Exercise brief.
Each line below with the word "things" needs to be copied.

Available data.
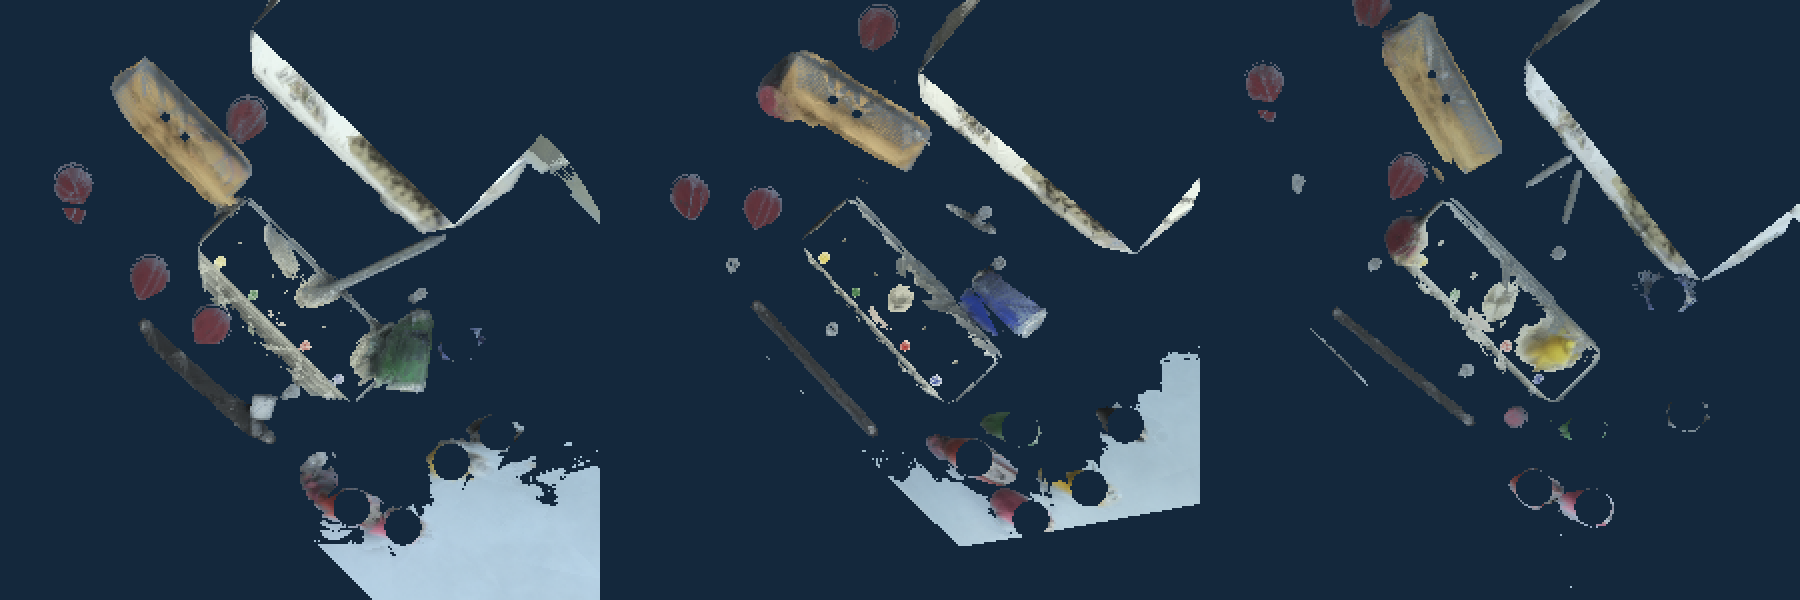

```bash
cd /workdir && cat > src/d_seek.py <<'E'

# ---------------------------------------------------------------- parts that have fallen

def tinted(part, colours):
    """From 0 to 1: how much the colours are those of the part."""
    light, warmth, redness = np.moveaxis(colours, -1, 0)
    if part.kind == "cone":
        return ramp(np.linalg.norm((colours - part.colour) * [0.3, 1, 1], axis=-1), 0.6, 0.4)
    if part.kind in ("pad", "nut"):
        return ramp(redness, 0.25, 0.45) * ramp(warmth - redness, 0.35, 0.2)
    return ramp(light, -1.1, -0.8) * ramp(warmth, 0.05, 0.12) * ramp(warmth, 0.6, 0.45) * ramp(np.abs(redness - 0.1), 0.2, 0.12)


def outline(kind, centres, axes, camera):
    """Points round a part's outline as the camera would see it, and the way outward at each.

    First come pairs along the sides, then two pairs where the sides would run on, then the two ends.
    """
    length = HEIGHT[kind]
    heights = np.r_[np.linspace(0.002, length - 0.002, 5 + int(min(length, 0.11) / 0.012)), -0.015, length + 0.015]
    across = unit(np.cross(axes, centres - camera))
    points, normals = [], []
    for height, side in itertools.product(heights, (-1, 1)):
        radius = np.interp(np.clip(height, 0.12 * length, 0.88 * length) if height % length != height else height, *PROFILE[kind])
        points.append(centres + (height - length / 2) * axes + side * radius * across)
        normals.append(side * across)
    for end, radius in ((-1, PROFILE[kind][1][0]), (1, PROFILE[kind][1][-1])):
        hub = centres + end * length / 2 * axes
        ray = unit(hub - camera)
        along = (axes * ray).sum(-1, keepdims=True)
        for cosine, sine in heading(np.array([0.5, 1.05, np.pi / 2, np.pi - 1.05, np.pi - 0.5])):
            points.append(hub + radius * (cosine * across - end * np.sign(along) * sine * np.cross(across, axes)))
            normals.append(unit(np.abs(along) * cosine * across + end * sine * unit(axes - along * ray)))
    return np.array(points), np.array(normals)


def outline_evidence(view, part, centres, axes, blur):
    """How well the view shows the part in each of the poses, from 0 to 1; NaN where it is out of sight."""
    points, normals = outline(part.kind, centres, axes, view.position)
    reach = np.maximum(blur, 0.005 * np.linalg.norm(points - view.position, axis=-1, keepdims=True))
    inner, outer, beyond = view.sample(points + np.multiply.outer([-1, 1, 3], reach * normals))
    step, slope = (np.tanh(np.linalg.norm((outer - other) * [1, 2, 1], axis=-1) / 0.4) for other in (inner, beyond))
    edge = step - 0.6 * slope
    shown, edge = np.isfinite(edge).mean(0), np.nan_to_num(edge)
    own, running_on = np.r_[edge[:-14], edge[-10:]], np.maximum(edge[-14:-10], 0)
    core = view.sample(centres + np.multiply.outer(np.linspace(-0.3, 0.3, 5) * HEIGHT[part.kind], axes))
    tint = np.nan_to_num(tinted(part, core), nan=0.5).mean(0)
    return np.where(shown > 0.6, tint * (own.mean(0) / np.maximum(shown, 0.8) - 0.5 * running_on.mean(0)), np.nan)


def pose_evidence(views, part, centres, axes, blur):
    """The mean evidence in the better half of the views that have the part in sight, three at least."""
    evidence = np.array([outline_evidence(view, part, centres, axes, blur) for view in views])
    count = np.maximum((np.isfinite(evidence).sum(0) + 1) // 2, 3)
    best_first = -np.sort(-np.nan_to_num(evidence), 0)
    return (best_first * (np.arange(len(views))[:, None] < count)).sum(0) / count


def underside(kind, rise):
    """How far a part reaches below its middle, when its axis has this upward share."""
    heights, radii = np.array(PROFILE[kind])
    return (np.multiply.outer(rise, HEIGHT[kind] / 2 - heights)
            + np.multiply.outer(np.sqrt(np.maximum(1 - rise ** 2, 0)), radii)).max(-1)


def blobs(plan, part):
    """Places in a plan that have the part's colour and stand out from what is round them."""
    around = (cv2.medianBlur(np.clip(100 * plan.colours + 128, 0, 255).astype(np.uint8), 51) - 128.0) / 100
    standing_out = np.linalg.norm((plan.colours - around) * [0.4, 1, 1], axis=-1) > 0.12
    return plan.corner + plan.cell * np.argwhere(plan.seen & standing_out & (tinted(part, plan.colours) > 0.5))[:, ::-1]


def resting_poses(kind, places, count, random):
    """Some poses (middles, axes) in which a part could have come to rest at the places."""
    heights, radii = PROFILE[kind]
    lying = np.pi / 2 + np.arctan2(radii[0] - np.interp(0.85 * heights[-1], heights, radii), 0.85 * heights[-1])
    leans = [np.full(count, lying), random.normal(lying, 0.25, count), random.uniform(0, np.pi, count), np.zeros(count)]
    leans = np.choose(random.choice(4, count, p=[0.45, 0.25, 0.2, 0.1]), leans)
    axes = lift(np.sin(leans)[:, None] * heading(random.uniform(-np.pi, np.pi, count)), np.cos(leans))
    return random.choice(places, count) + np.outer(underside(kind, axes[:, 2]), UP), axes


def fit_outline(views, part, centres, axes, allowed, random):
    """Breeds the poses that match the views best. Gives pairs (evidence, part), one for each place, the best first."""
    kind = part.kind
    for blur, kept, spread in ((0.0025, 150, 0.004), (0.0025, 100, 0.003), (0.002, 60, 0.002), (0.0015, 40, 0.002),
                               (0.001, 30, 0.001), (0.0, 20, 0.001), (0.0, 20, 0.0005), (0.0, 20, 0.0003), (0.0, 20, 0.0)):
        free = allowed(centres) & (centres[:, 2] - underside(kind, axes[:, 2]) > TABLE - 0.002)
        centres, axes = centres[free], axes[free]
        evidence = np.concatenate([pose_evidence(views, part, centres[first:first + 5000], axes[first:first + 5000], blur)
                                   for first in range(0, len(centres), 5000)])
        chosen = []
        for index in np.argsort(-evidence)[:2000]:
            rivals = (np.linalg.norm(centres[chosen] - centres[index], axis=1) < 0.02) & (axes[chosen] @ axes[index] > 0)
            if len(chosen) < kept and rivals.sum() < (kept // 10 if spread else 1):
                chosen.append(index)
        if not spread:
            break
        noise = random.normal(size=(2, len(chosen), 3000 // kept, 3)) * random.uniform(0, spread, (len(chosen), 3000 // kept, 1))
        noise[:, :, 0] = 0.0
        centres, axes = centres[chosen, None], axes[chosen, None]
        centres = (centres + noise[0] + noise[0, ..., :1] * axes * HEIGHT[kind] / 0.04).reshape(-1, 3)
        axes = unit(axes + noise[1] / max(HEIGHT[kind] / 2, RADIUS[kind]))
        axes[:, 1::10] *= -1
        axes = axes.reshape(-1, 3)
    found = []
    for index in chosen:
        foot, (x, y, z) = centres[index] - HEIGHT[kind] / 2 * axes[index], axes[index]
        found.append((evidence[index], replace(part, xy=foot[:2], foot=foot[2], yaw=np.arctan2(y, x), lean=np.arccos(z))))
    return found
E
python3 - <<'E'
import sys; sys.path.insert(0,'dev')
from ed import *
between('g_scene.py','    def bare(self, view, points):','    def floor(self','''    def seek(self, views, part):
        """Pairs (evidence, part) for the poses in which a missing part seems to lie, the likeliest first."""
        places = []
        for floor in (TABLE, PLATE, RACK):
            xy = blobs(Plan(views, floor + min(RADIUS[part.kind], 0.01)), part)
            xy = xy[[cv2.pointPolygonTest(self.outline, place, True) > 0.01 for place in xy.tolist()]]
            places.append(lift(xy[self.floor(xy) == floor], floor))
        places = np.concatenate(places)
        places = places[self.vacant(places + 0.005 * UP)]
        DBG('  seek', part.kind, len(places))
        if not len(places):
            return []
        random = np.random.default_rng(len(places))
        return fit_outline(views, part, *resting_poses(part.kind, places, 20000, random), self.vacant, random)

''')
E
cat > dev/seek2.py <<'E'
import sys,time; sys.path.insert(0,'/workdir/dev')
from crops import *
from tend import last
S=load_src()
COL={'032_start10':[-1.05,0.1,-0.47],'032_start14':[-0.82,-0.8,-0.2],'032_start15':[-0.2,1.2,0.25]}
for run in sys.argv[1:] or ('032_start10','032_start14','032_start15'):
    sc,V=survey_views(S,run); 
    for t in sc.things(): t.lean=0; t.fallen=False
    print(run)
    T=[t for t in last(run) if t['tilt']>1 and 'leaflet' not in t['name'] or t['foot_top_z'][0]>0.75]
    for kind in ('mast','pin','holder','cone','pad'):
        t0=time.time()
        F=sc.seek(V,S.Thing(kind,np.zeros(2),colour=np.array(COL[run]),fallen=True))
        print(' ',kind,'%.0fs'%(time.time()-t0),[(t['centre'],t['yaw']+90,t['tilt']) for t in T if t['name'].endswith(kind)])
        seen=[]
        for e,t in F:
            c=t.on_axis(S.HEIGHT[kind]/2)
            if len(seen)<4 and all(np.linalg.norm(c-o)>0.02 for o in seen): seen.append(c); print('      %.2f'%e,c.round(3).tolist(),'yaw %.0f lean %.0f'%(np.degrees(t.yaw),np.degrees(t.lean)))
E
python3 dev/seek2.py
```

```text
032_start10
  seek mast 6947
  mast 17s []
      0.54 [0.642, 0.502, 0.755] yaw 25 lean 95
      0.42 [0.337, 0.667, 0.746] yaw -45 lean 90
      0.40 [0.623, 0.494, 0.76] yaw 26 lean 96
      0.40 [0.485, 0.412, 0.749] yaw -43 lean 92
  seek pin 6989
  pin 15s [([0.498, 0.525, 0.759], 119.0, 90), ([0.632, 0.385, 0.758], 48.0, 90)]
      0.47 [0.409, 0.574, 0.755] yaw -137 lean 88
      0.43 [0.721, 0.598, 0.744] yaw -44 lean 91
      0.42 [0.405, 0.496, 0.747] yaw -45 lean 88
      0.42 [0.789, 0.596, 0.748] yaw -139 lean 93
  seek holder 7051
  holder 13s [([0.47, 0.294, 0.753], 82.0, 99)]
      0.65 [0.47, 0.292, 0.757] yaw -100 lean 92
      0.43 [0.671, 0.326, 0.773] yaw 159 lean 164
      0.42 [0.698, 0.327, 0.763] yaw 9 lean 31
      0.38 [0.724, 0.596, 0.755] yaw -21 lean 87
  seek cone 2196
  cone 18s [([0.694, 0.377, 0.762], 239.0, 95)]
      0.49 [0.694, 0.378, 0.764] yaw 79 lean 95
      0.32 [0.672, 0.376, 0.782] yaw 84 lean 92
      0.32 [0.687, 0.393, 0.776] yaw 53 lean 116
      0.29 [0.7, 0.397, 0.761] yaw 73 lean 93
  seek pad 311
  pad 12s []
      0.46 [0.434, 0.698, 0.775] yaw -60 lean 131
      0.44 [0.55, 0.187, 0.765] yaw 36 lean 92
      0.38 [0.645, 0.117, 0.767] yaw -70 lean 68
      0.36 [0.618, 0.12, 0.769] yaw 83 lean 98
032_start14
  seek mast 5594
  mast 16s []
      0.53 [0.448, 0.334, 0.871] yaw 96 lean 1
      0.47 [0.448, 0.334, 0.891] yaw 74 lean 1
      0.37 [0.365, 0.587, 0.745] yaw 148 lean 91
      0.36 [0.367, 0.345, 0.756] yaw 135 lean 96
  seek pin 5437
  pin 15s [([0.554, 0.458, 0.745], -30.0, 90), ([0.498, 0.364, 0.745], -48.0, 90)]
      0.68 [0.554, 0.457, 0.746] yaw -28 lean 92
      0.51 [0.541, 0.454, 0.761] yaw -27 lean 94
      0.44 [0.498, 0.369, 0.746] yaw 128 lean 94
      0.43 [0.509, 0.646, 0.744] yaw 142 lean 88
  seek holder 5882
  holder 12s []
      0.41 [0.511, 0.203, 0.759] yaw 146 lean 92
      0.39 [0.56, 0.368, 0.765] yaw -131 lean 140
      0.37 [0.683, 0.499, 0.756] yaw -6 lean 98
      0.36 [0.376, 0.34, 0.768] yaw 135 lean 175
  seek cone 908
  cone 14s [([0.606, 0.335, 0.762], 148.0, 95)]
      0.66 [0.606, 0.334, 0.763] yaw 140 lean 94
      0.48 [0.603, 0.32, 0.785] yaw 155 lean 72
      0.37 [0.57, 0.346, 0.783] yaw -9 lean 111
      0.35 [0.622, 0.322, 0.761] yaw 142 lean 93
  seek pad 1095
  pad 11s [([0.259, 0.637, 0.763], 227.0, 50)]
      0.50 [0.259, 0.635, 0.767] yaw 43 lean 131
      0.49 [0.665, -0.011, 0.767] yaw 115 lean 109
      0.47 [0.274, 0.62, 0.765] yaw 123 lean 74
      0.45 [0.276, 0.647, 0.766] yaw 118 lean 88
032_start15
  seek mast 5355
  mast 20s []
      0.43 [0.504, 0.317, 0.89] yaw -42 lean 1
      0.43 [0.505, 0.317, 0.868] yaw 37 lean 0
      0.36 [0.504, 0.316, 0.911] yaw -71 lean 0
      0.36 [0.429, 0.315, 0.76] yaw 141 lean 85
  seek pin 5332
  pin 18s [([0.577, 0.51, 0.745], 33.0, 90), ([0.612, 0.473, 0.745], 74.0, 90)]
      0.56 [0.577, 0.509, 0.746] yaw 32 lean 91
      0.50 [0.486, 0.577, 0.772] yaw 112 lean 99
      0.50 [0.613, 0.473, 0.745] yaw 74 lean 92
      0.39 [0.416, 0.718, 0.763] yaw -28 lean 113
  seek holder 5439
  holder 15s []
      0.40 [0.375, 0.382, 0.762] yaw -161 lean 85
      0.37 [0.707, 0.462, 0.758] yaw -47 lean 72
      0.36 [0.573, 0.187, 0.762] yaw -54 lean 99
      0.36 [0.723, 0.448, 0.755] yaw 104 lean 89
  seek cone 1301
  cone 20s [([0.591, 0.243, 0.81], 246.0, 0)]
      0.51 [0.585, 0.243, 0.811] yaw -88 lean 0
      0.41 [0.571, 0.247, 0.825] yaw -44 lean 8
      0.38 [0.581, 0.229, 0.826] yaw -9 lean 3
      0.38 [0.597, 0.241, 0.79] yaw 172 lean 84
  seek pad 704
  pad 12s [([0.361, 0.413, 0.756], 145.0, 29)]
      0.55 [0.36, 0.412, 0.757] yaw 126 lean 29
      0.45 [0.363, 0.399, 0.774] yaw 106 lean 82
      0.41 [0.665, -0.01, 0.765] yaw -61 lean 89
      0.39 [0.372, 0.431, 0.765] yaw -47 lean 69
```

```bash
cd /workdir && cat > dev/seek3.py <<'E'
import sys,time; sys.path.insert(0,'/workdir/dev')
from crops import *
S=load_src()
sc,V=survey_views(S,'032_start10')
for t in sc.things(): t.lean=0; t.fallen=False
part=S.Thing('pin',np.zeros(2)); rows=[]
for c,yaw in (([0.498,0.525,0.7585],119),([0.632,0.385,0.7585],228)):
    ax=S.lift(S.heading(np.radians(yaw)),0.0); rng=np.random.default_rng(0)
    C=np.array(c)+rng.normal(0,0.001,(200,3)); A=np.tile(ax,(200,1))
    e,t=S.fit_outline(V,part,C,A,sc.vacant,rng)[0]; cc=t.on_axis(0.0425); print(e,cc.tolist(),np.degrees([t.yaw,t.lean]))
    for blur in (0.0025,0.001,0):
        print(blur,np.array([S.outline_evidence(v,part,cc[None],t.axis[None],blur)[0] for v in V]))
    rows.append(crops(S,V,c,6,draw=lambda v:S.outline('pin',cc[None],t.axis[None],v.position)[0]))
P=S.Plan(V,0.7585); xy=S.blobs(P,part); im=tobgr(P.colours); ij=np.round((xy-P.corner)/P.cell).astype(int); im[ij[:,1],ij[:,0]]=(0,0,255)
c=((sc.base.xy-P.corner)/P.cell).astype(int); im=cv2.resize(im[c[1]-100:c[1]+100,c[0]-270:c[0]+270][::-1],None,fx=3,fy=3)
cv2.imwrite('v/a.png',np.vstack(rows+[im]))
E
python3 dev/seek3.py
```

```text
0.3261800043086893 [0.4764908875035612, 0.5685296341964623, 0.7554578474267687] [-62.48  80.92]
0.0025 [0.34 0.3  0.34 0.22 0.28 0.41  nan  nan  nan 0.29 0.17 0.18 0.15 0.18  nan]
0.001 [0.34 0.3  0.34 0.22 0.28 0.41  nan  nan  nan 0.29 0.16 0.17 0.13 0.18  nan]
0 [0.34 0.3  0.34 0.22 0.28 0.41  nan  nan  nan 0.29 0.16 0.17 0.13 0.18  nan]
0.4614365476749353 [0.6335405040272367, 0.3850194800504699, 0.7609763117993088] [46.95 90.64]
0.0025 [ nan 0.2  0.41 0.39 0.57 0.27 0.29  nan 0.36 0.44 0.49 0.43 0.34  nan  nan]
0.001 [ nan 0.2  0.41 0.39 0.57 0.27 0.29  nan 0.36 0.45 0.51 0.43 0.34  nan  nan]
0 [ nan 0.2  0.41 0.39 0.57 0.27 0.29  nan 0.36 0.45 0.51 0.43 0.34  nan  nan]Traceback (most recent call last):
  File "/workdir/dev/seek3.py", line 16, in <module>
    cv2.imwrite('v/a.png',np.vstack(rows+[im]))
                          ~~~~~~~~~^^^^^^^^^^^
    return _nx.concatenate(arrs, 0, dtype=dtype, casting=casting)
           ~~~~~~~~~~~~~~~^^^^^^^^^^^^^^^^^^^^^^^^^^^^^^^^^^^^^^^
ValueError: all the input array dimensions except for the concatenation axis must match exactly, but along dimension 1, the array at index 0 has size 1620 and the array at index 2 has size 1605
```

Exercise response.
    for t in sc.things(): t.lean=0; t.fallen=False
for t in sc.things(): t.lean=0; t.fallen=False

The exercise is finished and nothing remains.